In a preferred embodiment of this aspect of the present invention,
the roof further comprises an insulating layer between the panel of
fibreglass material and the sub-structure. The insulating layer may
comprise a plurality of spaced apart insulating boards which may be
manufactured from a composite material which material allows air to
permeate therethrough. The insulating boards may be arranged on the
sub-structure with approximately 6mm gaps between the insulating
boards. The gaps allow the circulation of air in the spaces between
the panel of fibreglass and the sub-structure. In this embodiment,
the panel of fibreglass material lies directly above the layer of
insulating material and may move away from this layer as the panel
of fibreglass expands during hot weather.

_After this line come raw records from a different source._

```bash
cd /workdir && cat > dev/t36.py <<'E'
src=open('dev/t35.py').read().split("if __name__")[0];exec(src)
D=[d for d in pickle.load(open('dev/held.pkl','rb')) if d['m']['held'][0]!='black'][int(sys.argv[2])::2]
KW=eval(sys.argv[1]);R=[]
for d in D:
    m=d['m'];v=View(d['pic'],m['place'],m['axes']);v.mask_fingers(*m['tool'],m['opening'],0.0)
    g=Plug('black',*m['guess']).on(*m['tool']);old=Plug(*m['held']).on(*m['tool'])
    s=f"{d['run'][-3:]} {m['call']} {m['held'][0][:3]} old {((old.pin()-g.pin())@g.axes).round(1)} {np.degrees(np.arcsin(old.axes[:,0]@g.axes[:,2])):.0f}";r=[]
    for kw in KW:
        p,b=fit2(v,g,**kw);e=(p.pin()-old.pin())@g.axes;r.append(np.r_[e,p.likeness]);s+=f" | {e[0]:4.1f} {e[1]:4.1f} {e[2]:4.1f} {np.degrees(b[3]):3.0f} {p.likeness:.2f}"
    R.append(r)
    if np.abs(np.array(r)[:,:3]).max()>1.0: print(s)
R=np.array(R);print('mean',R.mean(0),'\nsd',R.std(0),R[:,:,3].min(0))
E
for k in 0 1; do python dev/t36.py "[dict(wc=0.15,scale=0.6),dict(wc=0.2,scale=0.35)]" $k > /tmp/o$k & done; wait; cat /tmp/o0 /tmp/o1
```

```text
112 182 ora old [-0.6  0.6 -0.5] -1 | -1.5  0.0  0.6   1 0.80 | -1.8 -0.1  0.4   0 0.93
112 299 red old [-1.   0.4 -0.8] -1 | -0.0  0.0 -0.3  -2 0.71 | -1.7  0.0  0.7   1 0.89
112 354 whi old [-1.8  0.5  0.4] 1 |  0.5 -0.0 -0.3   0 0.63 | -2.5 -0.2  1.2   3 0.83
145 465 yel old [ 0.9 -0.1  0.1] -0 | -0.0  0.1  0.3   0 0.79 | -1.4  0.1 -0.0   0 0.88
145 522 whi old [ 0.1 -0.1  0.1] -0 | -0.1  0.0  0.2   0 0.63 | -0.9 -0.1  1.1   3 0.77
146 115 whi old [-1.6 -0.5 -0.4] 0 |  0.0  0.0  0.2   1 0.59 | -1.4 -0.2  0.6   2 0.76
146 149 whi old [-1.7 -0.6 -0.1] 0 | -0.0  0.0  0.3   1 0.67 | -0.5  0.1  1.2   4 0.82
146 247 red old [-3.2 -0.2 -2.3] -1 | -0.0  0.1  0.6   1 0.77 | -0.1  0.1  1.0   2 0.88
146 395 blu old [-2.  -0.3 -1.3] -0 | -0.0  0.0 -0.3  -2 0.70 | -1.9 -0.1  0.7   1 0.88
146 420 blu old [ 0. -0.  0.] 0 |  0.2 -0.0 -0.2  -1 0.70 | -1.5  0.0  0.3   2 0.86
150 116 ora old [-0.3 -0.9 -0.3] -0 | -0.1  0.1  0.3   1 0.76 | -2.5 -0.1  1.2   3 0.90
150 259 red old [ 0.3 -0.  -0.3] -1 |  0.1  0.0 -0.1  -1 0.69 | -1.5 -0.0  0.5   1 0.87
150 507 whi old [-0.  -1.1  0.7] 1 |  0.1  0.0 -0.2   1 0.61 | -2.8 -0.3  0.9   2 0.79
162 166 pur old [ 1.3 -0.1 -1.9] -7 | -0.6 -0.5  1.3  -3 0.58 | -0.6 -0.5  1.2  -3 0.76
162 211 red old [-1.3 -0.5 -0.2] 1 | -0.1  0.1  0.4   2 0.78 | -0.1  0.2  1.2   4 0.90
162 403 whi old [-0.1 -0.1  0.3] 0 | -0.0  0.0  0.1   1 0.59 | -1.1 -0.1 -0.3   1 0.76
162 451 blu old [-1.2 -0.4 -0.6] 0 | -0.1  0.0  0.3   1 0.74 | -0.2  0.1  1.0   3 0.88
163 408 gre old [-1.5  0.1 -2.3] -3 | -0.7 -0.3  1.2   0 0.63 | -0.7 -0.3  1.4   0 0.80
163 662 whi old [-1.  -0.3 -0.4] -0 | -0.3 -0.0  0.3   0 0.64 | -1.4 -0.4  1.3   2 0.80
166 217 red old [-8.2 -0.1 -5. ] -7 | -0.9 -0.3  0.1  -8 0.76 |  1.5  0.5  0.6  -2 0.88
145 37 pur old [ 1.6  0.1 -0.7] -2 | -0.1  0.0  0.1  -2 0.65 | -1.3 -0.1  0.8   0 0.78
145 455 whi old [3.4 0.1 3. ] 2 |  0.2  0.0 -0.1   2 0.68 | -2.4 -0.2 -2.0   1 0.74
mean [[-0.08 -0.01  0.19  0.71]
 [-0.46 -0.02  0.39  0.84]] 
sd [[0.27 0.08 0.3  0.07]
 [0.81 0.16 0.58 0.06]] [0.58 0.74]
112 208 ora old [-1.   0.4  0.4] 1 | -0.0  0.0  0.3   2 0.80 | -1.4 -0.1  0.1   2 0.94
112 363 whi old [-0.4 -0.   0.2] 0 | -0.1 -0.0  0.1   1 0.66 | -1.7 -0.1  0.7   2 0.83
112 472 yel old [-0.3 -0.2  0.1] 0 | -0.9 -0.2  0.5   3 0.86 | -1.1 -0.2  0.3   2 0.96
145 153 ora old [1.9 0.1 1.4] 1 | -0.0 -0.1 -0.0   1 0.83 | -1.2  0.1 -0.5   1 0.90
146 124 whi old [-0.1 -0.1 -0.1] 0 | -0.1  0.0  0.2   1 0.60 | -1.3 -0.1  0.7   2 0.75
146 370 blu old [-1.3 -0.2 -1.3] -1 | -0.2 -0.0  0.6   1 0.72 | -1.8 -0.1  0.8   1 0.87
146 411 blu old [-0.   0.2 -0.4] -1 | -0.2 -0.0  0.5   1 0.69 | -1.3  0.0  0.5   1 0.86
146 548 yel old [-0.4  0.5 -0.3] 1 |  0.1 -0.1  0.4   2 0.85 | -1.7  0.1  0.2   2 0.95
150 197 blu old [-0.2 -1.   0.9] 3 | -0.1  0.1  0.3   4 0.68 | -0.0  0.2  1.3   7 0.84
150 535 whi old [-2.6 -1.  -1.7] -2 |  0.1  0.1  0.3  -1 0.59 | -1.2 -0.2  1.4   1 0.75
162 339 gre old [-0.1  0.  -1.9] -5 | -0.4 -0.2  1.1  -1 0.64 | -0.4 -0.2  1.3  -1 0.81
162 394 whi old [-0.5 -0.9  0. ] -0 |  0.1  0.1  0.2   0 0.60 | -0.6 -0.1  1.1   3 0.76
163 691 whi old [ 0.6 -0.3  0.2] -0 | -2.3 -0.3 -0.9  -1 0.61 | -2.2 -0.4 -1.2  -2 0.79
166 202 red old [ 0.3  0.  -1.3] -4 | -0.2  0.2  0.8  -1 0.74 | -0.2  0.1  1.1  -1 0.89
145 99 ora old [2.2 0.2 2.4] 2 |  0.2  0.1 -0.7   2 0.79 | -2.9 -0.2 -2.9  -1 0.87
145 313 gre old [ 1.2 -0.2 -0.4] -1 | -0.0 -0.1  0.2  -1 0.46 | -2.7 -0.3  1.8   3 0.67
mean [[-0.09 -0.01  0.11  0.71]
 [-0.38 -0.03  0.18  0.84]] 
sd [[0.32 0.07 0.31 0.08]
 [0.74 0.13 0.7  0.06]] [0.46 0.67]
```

It is to be appreciated that very large roof areas may be covered
by a single, unitary panel of fibreglass material. This single,
unitary panel of fibreglass material may be formed from a plurality
of sheets bonded together at adjacent edge regions. This bonding
may be effected in situ.
Where the panel of fibreglass is relatively large, then as the
fibreglass expands on heating the panel will form a dome. The
larger the panel of fibreglass is, the higher the dome will extend.
In order to prevent the formation of a large dome on such a roof,
the roof may also include at least one elastic restraining means,
inward of the periphery of the panel, connecting the sub-structure
and the panel of fibreglass material, but nonetheless permitting
relative movement between the panel and the sub-structure. The
restraining means may be fixed to the panel of fibreglass material
by means of a eye which is fixed to a steel plate cast into the
panel of fibreglass material. Attachment to the sub-structure may
be by means of a ring bolt which is bolted through the
sub-structure or screwed into the sub-structure. Conveniently, the
restraining means is formed of a rubber material.
The panel of fibreglass material may be provided, on the weather
side thereof, with a coat of a waterproof gel.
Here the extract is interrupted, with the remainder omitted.